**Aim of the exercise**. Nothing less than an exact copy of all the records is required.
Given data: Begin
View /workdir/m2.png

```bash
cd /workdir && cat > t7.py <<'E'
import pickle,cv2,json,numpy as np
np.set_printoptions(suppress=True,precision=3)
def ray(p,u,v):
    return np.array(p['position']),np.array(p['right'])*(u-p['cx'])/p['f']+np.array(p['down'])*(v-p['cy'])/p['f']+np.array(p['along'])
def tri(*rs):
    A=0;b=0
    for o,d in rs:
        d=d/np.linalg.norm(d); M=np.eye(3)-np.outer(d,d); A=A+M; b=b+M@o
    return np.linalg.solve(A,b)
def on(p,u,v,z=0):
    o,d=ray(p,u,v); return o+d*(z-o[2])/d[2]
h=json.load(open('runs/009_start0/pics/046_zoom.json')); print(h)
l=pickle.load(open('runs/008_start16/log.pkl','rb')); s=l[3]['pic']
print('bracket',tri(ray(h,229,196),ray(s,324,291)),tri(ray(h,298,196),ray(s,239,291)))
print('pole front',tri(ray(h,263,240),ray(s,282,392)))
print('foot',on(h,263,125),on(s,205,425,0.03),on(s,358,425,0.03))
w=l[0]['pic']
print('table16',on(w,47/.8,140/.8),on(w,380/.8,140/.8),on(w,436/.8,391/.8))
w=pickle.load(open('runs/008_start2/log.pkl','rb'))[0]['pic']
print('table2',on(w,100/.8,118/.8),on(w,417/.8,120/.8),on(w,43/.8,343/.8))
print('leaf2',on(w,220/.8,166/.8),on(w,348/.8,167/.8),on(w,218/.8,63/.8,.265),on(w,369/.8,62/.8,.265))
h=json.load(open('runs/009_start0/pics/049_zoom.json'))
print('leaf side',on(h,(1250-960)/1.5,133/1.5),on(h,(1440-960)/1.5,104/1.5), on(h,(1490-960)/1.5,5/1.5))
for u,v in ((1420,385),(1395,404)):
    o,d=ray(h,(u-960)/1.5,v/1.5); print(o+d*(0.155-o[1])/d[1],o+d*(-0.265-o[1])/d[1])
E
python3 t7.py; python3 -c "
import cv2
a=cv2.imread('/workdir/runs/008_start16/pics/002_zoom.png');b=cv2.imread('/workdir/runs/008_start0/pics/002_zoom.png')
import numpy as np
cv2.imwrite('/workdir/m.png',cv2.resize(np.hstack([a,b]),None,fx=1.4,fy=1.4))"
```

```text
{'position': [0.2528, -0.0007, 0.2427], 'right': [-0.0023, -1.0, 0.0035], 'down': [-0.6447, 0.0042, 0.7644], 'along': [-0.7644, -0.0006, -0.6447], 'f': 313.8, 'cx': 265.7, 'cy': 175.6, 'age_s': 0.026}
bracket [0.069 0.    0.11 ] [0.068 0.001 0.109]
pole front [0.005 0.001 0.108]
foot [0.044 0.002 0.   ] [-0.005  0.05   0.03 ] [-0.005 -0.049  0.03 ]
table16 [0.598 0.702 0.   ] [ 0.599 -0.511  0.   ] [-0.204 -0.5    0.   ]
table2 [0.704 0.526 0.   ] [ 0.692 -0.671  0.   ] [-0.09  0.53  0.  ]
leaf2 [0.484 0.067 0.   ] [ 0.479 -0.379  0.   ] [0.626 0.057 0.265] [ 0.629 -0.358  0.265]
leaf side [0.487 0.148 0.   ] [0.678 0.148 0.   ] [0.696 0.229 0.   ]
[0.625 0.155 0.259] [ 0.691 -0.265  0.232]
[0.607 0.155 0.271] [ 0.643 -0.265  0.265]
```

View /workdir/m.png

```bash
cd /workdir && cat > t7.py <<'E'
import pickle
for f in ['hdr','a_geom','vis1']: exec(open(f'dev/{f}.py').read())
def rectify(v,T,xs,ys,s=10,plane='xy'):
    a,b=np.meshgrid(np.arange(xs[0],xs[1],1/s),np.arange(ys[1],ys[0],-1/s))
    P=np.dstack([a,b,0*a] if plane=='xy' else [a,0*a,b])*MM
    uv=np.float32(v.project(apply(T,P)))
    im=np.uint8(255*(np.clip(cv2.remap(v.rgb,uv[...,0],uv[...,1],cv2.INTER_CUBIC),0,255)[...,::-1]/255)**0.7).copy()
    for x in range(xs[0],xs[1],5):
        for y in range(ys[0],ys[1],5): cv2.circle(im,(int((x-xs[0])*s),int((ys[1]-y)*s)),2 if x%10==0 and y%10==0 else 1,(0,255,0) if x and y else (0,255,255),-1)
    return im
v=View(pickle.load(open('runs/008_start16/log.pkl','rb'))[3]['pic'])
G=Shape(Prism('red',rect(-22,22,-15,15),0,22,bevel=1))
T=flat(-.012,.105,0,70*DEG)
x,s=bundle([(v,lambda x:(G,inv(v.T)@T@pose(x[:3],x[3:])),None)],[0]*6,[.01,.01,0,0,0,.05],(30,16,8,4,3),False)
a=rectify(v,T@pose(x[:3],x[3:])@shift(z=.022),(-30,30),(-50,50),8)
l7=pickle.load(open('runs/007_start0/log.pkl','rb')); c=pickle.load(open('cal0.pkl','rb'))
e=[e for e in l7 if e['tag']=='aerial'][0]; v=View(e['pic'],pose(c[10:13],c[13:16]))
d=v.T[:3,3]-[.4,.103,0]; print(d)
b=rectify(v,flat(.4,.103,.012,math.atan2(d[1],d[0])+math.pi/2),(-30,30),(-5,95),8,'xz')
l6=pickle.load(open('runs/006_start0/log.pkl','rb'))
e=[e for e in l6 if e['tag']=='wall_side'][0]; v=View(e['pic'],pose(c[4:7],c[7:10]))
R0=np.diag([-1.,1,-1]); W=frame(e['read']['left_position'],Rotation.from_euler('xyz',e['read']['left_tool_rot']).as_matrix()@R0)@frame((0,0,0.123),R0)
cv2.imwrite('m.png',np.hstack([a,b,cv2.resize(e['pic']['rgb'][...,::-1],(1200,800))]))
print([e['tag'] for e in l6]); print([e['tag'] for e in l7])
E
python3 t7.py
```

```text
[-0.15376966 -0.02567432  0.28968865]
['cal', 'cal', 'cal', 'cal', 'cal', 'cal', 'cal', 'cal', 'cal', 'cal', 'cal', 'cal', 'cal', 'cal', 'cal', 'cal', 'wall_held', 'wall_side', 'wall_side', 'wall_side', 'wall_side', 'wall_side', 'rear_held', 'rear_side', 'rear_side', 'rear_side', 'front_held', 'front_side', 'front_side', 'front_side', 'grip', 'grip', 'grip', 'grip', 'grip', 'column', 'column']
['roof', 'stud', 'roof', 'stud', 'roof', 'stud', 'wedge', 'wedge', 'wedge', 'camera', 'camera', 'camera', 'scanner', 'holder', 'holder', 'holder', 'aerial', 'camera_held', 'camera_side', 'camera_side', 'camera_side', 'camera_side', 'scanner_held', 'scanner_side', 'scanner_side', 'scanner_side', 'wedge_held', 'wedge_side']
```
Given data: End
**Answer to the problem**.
View /workdir/m2.png

```bash
cd /workdir && cat > t7.py <<'E'
import pickle,cv2,json,numpy as np
np.set_printoptions(suppress=True,precision=3)
def ray(p,u,v):
    return np.array(p['position']),np.array(p['right'])*(u-p['cx'])/p['f']+np.array(p['down'])*(v-p['cy'])/p['f']+np.array(p['along'])
def tri(*rs):
    A=0;b=0
    for o,d in rs:
        d=d/np.linalg.norm(d); M=np.eye(3)-np.outer(d,d); A=A+M; b=b+M@o
    return np.linalg.solve(A,b)
def on(p,u,v,z=0):
    o,d=ray(p,u,v); return o+d*(z-o[2])/d[2]
h=json.load(open('runs/009_start0/pics/046_zoom.json')); print(h)
l=pickle.load(open('runs/008_start16/log.pkl','rb')); s=l[3]['pic']
print('bracket',tri(ray(h,229,196),ray(s,324,291)),tri(ray(h,298,196),ray(s,239,291)))
print('pole front',tri(ray(h,263,240),ray(s,282,392)))
print('foot',on(h,263,125),on(s,205,425,0.03),on(s,358,425,0.03))
w=l[0]['pic']
print('table16',on(w,47/.8,140/.8),on(w,380/.8,140/.8),on(w,436/.8,391/.8))
w=pickle.load(open('runs/008_start2/log.pkl','rb'))[0]['pic']
print('table2',on(w,100/.8,118/.8),on(w,417/.8,120/.8),on(w,43/.8,343/.8))
print('leaf2',on(w,220/.8,166/.8),on(w,348/.8,167/.8),on(w,218/.8,63/.8,.265),on(w,369/.8,62/.8,.265))
h=json.load(open('runs/009_start0/pics/049_zoom.json'))
print('leaf side',on(h,(1250-960)/1.5,133/1.5),on(h,(1440-960)/1.5,104/1.5), on(h,(1490-960)/1.5,5/1.5))
for u,v in ((1420,385),(1395,404)):
    o,d=ray(h,(u-960)/1.5,v/1.5); print(o+d*(0.155-o[1])/d[1],o+d*(-0.265-o[1])/d[1])
E
python3 t7.py; python3 -c "
import cv2
a=cv2.imread('/workdir/runs/008_start16/pics/002_zoom.png');b=cv2.imread('/workdir/runs/008_start0/pics/002_zoom.png')
import numpy as np
cv2.imwrite('/workdir/m.png',cv2.resize(np.hstack([a,b]),None,fx=1.4,fy=1.4))"
```

```text
{'position': [0.2528, -0.0007, 0.2427], 'right': [-0.0023, -1.0, 0.0035], 'down': [-0.6447, 0.0042, 0.7644], 'along': [-0.7644, -0.0006, -0.6447], 'f': 313.8, 'cx': 265.7, 'cy': 175.6, 'age_s': 0.026}
bracket [0.069 0.    0.11 ] [0.068 0.001 0.109]
pole front [0.005 0.001 0.108]
foot [0.044 0.002 0.   ] [-0.005  0.05   0.03 ] [-0.005 -0.049  0.03 ]
table16 [0.598 0.702 0.   ] [ 0.599 -0.511  0.   ] [-0.204 -0.5    0.   ]
table2 [0.704 0.526 0.   ] [ 0.692 -0.671  0.   ] [-0.09  0.53  0.  ]
leaf2 [0.484 0.067 0.   ] [ 0.479 -0.379  0.   ] [0.626 0.057 0.265] [ 0.629 -0.358  0.265]
leaf side [0.487 0.148 0.   ] [0.678 0.148 0.   ] [0.696 0.229 0.   ]
[0.625 0.155 0.259] [ 0.691 -0.265  0.232]
[0.607 0.155 0.271] [ 0.643 -0.265  0.265]
```

View /workdir/m.png

```bash
cd /workdir && cat > t7.py <<'E'
import pickle
for f in ['hdr','a_geom','vis1']: exec(open(f'dev/{f}.py').read())
def rectify(v,T,xs,ys,s=10,plane='xy'):
    a,b=np.meshgrid(np.arange(xs[0],xs[1],1/s),np.arange(ys[1],ys[0],-1/s))
    P=np.dstack([a,b,0*a] if plane=='xy' else [a,0*a,b])*MM
    uv=np.float32(v.project(apply(T,P)))
    im=np.uint8(255*(np.clip(cv2.remap(v.rgb,uv[...,0],uv[...,1],cv2.INTER_CUBIC),0,255)[...,::-1]/255)**0.7).copy()
    for x in range(xs[0],xs[1],5):
        for y in range(ys[0],ys[1],5): cv2.circle(im,(int((x-xs[0])*s),int((ys[1]-y)*s)),2 if x%10==0 and y%10==0 else 1,(0,255,0) if x and y else (0,255,255),-1)
    return im
v=View(pickle.load(open('runs/008_start16/log.pkl','rb'))[3]['pic'])
G=Shape(Prism('red',rect(-22,22,-15,15),0,22,bevel=1))
T=flat(-.012,.105,0,70*DEG)
x,s=bundle([(v,lambda x:(G,inv(v.T)@T@pose(x[:3],x[3:])),None)],[0]*6,[.01,.01,0,0,0,.05],(30,16,8,4,3),False)
a=rectify(v,T@pose(x[:3],x[3:])@shift(z=.022),(-30,30),(-50,50),8)
l7=pickle.load(open('runs/007_start0/log.pkl','rb')); c=pickle.load(open('cal0.pkl','rb'))
e=[e for e in l7 if e['tag']=='aerial'][0]; v=View(e['pic'],pose(c[10:13],c[13:16]))
d=v.T[:3,3]-[.4,.103,0]; print(d)
b=rectify(v,flat(.4,.103,.012,math.atan2(d[1],d[0])+math.pi/2),(-30,30),(-5,95),8,'xz')
l6=pickle.load(open('runs/006_start0/log.pkl','rb'))
e=[e for e in l6 if e['tag']=='wall_side'][0]; v=View(e['pic'],pose(c[4:7],c[7:10]))
R0=np.diag([-1.,1,-1]); W=frame(e['read']['left_position'],Rotation.from_euler('xyz',e['read']['left_tool_rot']).as_matrix()@R0)@frame((0,0,0.123),R0)
cv2.imwrite('m.png',np.hstack([a,b,cv2.resize(e['pic']['rgb'][...,::-1],(1200,800))]))
print([e['tag'] for e in l6]); print([e['tag'] for e in l7])
E
python3 t7.py
```

```text
[-0.15376966 -0.02567432  0.28968865]
['cal', 'cal', 'cal', 'cal', 'cal', 'cal', 'cal', 'cal', 'cal', 'cal', 'cal', 'cal', 'cal', 'cal', 'cal', 'cal', 'wall_held', 'wall_side', 'wall_side', 'wall_side', 'wall_side', 'wall_side', 'rear_held', 'rear_side', 'rear_side', 'rear_side', 'front_held', 'front_side', 'front_side', 'front_side', 'grip', 'grip', 'grip', 'grip', 'grip', 'column', 'column']
['roof', 'stud', 'roof', 'stud', 'roof', 'stud', 'wedge', 'wedge', 'wedge', 'camera', 'camera', 'camera', 'scanner', 'holder', 'holder', 'holder', 'aerial', 'camera_held', 'camera_side', 'camera_side', 'camera_side', 'camera_side', 'scanner_held', 'scanner_side', 'scanner_side', 'scanner_side', 'wedge_held', 'wedge_side']
```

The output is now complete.